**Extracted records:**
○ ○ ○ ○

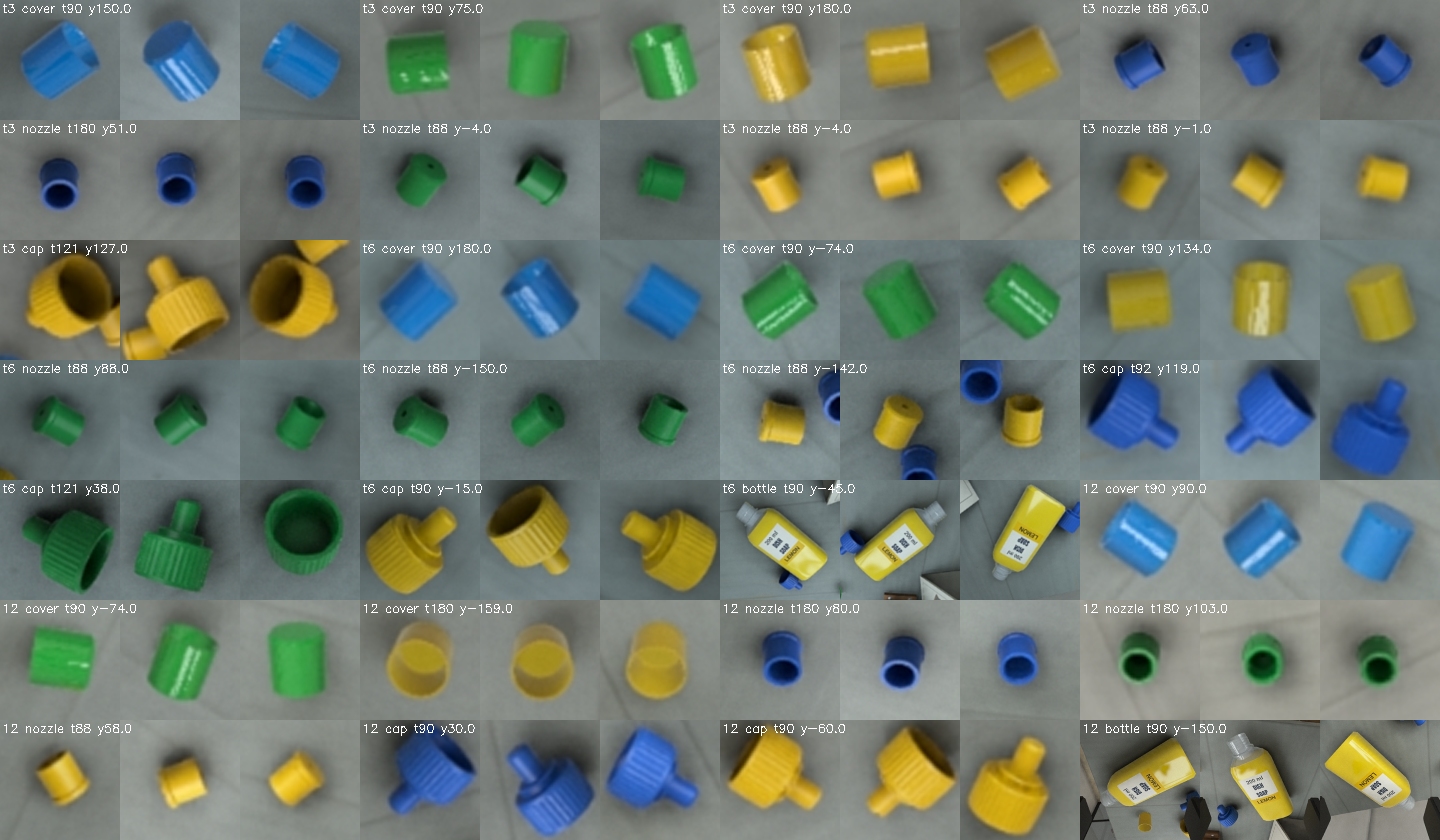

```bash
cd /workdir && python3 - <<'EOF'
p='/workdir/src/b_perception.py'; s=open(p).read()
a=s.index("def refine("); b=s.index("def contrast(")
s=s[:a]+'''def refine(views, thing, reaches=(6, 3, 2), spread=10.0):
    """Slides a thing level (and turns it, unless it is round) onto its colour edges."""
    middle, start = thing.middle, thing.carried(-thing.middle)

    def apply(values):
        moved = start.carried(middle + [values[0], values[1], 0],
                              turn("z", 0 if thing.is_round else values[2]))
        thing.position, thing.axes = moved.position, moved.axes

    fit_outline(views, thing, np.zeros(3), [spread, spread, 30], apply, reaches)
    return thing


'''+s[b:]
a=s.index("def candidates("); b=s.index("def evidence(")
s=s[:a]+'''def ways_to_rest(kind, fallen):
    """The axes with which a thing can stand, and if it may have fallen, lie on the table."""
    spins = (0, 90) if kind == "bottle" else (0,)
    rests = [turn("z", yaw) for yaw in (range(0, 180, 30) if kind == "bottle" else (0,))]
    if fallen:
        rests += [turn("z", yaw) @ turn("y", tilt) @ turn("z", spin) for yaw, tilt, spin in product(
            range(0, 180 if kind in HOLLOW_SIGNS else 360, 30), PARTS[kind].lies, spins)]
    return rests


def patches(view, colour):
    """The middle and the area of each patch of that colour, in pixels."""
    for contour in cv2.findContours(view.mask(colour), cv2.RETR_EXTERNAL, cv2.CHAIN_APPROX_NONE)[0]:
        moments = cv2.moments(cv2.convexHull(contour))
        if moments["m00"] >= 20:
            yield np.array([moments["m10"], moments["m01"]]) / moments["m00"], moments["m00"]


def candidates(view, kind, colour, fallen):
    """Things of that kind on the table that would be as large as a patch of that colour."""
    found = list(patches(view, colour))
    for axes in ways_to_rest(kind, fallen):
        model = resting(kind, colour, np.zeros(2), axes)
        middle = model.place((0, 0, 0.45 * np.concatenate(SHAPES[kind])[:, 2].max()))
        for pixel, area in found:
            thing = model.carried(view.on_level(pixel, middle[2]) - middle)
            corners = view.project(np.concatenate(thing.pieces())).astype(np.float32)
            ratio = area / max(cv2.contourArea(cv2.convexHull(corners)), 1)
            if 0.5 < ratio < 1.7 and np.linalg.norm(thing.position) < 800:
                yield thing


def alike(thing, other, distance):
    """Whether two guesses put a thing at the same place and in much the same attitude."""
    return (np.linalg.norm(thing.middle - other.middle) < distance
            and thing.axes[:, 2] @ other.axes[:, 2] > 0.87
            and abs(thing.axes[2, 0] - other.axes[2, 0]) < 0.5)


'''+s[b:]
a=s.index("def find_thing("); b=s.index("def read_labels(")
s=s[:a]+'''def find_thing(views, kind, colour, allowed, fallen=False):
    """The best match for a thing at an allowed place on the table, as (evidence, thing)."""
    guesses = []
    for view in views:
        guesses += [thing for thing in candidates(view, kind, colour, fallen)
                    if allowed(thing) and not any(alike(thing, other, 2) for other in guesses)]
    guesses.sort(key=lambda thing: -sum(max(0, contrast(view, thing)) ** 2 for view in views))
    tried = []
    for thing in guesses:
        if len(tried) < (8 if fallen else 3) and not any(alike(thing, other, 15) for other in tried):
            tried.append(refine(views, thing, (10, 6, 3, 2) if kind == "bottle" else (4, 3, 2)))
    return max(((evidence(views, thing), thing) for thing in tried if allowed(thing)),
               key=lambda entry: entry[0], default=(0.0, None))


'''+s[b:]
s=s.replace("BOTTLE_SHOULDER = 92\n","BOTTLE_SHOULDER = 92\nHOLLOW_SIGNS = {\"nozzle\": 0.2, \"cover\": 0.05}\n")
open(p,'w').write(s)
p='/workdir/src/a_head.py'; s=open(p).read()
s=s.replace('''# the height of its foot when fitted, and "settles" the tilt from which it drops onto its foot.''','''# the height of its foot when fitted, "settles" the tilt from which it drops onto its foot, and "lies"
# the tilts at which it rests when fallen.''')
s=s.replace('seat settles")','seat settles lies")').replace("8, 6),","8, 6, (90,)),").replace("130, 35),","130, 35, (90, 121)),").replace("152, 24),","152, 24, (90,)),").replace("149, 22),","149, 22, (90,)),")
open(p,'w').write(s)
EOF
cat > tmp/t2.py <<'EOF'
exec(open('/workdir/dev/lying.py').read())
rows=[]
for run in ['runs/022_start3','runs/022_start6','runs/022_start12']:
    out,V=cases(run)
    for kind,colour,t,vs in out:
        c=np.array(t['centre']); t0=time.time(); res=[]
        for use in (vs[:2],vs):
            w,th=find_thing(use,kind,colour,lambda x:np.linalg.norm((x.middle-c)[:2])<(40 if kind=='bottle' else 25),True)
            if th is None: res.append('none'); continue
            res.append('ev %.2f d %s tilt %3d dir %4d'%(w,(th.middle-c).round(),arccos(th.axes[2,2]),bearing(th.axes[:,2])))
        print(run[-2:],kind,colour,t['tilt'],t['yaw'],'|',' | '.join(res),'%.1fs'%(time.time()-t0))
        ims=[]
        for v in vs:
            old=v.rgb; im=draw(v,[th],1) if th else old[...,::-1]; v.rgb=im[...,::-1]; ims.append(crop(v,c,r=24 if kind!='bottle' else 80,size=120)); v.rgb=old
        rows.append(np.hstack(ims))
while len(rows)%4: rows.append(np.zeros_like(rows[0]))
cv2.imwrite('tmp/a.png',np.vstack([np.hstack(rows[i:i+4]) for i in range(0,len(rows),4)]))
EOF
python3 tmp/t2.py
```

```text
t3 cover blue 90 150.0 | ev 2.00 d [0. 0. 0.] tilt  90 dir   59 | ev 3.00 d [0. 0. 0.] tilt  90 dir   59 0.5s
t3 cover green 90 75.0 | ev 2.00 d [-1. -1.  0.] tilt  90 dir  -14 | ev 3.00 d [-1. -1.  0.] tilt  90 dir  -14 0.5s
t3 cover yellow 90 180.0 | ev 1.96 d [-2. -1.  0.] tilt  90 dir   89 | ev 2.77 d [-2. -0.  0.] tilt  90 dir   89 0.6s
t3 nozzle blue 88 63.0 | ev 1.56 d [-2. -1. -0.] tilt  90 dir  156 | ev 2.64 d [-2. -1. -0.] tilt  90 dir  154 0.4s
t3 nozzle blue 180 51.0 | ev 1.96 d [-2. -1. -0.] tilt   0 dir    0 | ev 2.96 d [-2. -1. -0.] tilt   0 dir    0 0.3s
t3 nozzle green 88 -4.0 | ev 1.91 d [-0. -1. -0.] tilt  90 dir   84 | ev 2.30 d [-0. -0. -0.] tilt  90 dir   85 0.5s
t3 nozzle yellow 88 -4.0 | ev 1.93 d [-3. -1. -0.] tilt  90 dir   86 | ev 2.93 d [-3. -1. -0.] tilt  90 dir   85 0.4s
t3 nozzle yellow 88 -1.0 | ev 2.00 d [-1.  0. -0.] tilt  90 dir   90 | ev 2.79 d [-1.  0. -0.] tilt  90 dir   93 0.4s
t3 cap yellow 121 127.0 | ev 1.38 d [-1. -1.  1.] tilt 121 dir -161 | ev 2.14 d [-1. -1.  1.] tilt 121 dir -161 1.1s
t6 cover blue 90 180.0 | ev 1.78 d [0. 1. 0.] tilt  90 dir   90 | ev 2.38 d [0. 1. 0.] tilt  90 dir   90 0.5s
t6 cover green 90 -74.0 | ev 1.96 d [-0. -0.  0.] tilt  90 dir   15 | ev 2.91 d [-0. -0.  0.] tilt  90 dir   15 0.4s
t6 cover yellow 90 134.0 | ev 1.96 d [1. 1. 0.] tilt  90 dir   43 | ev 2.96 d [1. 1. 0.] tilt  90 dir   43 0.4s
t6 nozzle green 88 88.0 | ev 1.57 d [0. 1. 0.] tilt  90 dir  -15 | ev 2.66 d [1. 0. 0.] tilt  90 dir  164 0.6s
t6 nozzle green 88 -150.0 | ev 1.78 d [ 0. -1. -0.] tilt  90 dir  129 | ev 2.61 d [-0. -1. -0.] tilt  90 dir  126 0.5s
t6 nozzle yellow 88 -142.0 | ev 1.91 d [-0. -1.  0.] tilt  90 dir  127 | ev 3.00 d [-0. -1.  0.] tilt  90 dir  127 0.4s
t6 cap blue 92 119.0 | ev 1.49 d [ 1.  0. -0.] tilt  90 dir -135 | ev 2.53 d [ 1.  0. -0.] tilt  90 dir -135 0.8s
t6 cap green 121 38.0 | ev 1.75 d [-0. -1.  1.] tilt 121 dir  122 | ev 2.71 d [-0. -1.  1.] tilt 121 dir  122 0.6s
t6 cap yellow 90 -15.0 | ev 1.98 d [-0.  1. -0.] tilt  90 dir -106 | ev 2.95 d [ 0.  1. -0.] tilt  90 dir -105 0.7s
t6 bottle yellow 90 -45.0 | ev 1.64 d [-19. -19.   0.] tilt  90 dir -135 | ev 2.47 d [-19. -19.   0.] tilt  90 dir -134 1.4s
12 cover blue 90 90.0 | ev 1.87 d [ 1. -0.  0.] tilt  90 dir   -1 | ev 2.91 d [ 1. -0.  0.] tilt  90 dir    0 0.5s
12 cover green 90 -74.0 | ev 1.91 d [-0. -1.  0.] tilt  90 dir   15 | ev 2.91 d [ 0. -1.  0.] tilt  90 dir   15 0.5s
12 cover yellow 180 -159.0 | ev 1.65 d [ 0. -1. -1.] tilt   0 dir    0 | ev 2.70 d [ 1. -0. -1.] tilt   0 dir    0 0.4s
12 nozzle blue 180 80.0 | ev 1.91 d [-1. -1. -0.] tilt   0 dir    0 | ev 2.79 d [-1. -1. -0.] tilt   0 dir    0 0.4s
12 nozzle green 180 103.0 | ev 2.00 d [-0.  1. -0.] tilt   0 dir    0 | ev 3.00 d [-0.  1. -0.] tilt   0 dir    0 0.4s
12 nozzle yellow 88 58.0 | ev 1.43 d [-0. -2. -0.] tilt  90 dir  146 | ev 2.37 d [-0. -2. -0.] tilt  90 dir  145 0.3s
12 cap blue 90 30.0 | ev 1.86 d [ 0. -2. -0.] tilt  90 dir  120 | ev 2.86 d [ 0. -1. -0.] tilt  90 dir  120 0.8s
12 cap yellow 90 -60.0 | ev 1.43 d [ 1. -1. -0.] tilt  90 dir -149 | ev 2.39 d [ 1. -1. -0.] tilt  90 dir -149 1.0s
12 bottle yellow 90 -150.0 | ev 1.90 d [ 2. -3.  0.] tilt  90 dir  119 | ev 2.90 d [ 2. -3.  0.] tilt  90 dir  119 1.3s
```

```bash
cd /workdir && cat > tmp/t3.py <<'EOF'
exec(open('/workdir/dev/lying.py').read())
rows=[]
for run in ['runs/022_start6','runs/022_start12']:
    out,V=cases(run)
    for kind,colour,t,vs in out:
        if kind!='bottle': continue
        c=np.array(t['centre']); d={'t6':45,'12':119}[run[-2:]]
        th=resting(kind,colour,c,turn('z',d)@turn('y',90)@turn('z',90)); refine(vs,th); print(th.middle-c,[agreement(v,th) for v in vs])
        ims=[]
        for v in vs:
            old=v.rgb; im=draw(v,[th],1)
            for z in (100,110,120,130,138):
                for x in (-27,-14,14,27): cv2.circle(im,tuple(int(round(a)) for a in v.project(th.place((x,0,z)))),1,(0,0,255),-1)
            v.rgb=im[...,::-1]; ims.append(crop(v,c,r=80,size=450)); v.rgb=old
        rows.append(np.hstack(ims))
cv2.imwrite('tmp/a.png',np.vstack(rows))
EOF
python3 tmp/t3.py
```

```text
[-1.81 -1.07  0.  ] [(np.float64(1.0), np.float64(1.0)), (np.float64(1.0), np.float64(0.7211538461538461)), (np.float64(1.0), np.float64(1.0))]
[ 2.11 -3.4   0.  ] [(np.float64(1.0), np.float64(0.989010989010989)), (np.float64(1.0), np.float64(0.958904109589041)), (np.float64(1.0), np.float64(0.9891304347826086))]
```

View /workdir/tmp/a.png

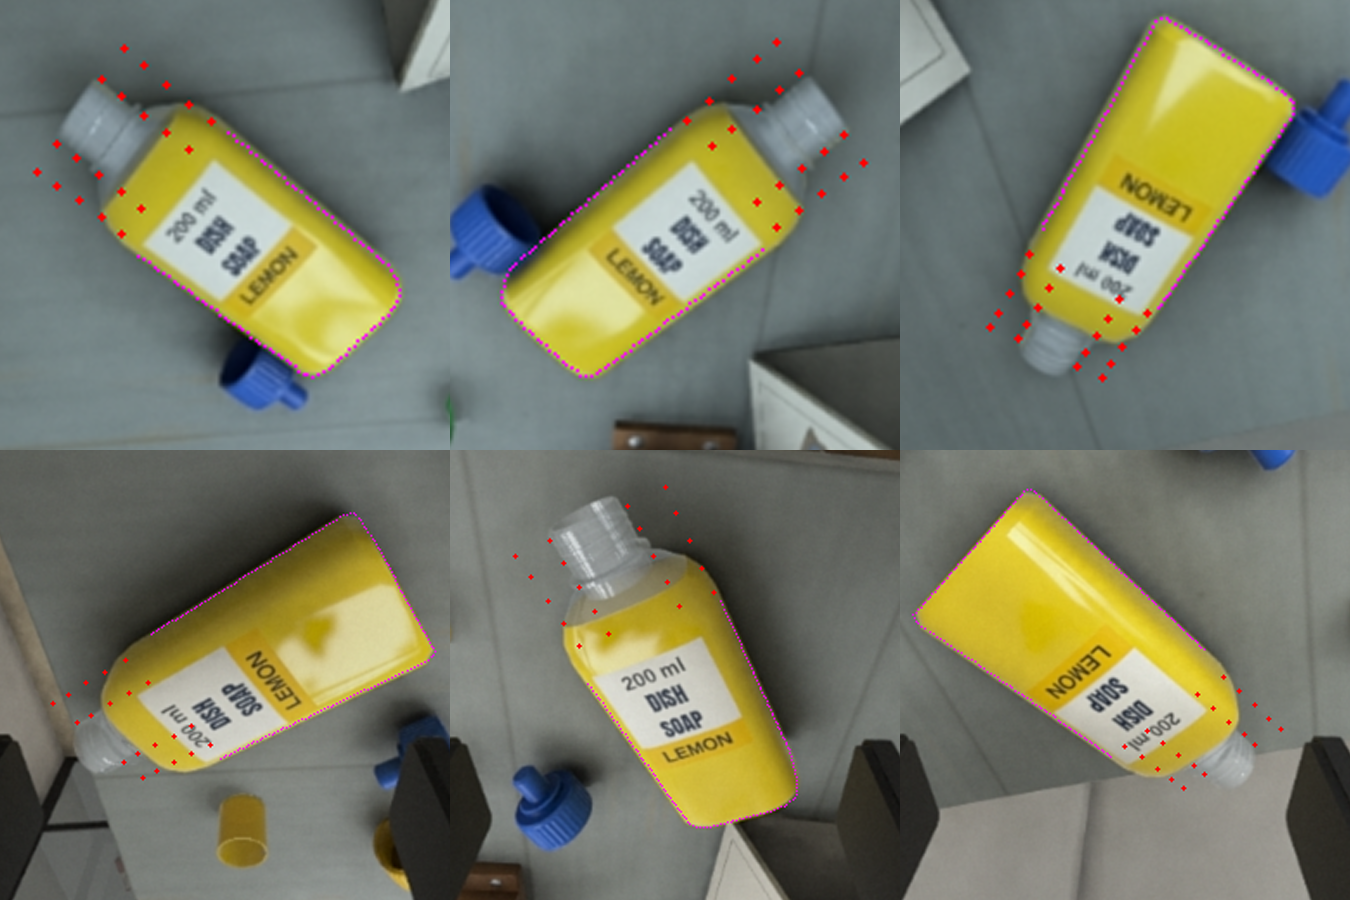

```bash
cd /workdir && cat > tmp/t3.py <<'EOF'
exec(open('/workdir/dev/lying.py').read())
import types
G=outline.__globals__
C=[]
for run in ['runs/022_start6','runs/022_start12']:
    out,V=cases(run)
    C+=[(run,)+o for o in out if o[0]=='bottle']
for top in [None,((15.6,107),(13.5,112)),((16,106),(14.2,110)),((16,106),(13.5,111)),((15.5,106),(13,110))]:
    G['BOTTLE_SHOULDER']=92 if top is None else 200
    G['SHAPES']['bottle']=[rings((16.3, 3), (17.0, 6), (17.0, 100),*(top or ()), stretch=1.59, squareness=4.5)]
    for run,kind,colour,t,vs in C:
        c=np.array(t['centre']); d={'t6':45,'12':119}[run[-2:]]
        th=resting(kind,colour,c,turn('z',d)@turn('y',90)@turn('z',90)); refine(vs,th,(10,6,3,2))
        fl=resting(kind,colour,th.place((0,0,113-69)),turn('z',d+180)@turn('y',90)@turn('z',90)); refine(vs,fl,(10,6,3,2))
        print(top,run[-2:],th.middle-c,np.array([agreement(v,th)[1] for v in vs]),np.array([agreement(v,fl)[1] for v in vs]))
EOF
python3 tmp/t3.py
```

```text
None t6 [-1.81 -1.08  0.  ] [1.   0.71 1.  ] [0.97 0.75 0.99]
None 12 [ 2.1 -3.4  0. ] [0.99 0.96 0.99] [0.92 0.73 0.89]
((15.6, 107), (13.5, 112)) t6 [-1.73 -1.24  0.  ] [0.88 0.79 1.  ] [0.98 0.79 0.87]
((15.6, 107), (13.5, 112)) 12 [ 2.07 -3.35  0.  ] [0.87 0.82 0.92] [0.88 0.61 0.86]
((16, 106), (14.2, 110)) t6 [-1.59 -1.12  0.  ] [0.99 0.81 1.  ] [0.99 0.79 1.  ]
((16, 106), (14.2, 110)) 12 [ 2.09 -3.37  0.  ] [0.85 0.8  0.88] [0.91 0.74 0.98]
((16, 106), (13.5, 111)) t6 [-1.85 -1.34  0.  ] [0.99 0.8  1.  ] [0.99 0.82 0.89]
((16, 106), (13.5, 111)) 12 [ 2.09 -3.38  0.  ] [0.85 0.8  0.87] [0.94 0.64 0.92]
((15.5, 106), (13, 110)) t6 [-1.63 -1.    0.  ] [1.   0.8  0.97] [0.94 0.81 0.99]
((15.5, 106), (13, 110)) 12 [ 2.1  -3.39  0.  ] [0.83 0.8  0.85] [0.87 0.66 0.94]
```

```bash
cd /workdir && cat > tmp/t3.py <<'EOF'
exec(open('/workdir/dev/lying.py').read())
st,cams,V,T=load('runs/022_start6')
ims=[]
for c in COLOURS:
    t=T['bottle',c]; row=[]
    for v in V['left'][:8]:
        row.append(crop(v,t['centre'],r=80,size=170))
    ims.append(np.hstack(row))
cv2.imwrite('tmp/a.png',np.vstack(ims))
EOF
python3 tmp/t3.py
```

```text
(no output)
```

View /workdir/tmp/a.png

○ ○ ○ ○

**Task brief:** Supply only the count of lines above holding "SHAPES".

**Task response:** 2